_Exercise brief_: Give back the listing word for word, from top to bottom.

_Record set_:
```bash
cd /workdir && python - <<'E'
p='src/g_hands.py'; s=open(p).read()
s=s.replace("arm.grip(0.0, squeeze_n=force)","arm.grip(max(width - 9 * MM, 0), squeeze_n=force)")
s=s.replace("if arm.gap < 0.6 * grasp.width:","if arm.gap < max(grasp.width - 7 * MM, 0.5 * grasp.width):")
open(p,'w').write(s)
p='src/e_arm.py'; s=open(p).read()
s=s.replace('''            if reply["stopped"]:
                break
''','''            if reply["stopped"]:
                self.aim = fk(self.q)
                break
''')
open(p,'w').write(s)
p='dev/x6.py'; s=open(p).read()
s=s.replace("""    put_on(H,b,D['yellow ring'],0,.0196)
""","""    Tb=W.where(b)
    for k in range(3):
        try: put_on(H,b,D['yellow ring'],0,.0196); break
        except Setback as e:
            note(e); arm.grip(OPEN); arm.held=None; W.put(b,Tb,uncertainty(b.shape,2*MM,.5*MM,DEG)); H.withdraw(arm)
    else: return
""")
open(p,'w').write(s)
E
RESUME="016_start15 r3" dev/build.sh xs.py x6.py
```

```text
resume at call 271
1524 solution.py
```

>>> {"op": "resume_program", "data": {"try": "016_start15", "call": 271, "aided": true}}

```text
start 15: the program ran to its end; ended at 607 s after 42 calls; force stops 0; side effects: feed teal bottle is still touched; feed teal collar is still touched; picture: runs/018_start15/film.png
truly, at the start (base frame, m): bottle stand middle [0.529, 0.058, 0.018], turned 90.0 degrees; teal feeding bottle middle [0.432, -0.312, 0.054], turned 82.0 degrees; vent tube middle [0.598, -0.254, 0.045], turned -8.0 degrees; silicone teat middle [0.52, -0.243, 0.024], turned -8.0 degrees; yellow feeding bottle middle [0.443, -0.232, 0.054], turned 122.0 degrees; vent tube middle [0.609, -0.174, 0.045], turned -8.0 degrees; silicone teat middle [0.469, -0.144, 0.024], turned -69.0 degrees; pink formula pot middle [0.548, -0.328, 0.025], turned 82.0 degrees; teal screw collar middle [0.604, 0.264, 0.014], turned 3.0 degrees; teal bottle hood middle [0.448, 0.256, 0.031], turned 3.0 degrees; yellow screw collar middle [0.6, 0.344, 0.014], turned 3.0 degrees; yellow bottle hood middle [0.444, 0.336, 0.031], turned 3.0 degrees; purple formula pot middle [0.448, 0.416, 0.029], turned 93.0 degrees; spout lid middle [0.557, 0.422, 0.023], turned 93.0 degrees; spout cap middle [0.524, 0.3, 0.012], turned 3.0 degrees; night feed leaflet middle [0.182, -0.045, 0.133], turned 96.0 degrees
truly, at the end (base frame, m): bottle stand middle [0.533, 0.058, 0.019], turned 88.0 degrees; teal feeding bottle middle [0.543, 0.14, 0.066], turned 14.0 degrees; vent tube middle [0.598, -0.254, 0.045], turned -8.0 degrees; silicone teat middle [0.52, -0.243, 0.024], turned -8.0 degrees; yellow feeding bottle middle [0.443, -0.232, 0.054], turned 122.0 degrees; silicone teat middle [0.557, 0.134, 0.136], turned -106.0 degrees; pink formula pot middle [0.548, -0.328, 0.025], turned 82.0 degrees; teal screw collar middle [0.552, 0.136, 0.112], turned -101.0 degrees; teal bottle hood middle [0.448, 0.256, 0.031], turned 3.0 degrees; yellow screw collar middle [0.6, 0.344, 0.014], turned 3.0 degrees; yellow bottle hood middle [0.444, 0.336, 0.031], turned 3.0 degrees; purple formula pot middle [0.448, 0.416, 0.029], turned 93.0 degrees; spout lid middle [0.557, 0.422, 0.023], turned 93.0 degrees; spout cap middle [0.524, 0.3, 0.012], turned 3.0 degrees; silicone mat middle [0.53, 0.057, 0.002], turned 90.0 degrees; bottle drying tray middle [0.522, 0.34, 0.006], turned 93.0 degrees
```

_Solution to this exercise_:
```bash
cd /workdir && python - <<'E'
p='src/g_hands.py'; s=open(p).read()
s=s.replace("arm.grip(0.0, squeeze_n=force)","arm.grip(max(width - 9 * MM, 0), squeeze_n=force)")
s=s.replace("if arm.gap < 0.6 * grasp.width:","if arm.gap < max(grasp.width - 7 * MM, 0.5 * grasp.width):")
open(p,'w').write(s)
p='src/e_arm.py'; s=open(p).read()
s=s.replace('''            if reply["stopped"]:
                break
''','''            if reply["stopped"]:
                self.aim = fk(self.q)
                break
''')
open(p,'w').write(s)
p='dev/x6.py'; s=open(p).read()
s=s.replace("""    put_on(H,b,D['yellow ring'],0,.0196)
""","""    Tb=W.where(b)
    for k in range(3):
        try: put_on(H,b,D['yellow ring'],0,.0196); break
        except Setback as e:
            note(e); arm.grip(OPEN); arm.held=None; W.put(b,Tb,uncertainty(b.shape,2*MM,.5*MM,DEG)); H.withdraw(arm)
    else: return
""")
open(p,'w').write(s)
E
RESUME="016_start15 r3" dev/build.sh xs.py x6.py
```

```text
resume at call 271
1524 solution.py
```

>>> {"op": "resume_program", "data": {"try": "016_start15", "call": 271, "aided": true}}

```text
start 15: the program ran to its end; ended at 607 s after 42 calls; force stops 0; side effects: feed teal bottle is still touched; feed teal collar is still touched; picture: runs/018_start15/film.png
truly, at the start (base frame, m): bottle stand middle [0.529, 0.058, 0.018], turned 90.0 degrees; teal feeding bottle middle [0.432, -0.312, 0.054], turned 82.0 degrees; vent tube middle [0.598, -0.254, 0.045], turned -8.0 degrees; silicone teat middle [0.52, -0.243, 0.024], turned -8.0 degrees; yellow feeding bottle middle [0.443, -0.232, 0.054], turned 122.0 degrees; vent tube middle [0.609, -0.174, 0.045], turned -8.0 degrees; silicone teat middle [0.469, -0.144, 0.024], turned -69.0 degrees; pink formula pot middle [0.548, -0.328, 0.025], turned 82.0 degrees; teal screw collar middle [0.604, 0.264, 0.014], turned 3.0 degrees; teal bottle hood middle [0.448, 0.256, 0.031], turned 3.0 degrees; yellow screw collar middle [0.6, 0.344, 0.014], turned 3.0 degrees; yellow bottle hood middle [0.444, 0.336, 0.031], turned 3.0 degrees; purple formula pot middle [0.448, 0.416, 0.029], turned 93.0 degrees; spout lid middle [0.557, 0.422, 0.023], turned 93.0 degrees; spout cap middle [0.524, 0.3, 0.012], turned 3.0 degrees; night feed leaflet middle [0.182, -0.045, 0.133], turned 96.0 degrees
truly, at the end (base frame, m): bottle stand middle [0.533, 0.058, 0.019], turned 88.0 degrees; teal feeding bottle middle [0.543, 0.14, 0.066], turned 14.0 degrees; vent tube middle [0.598, -0.254, 0.045], turned -8.0 degrees; silicone teat middle [0.52, -0.243, 0.024], turned -8.0 degrees; yellow feeding bottle middle [0.443, -0.232, 0.054], turned 122.0 degrees; silicone teat middle [0.557, 0.134, 0.136], turned -106.0 degrees; pink formula pot middle [0.548, -0.328, 0.025], turned 82.0 degrees; teal screw collar middle [0.552, 0.136, 0.112], turned -101.0 degrees; teal bottle hood middle [0.448, 0.256, 0.031], turned 3.0 degrees; yellow screw collar middle [0.6, 0.344, 0.014], turned 3.0 degrees; yellow bottle hood middle [0.444, 0.336, 0.031], turned 3.0 degrees; purple formula pot middle [0.448, 0.416, 0.029], turned 93.0 degrees; spout lid middle [0.557, 0.422, 0.023], turned 93.0 degrees; spout cap middle [0.524, 0.3, 0.012], turned 3.0 degrees; silicone mat middle [0.53, 0.057, 0.002], turned 90.0 degrees; bottle drying tray middle [0.522, 0.34, 0.006], turned 93.0 degrees
```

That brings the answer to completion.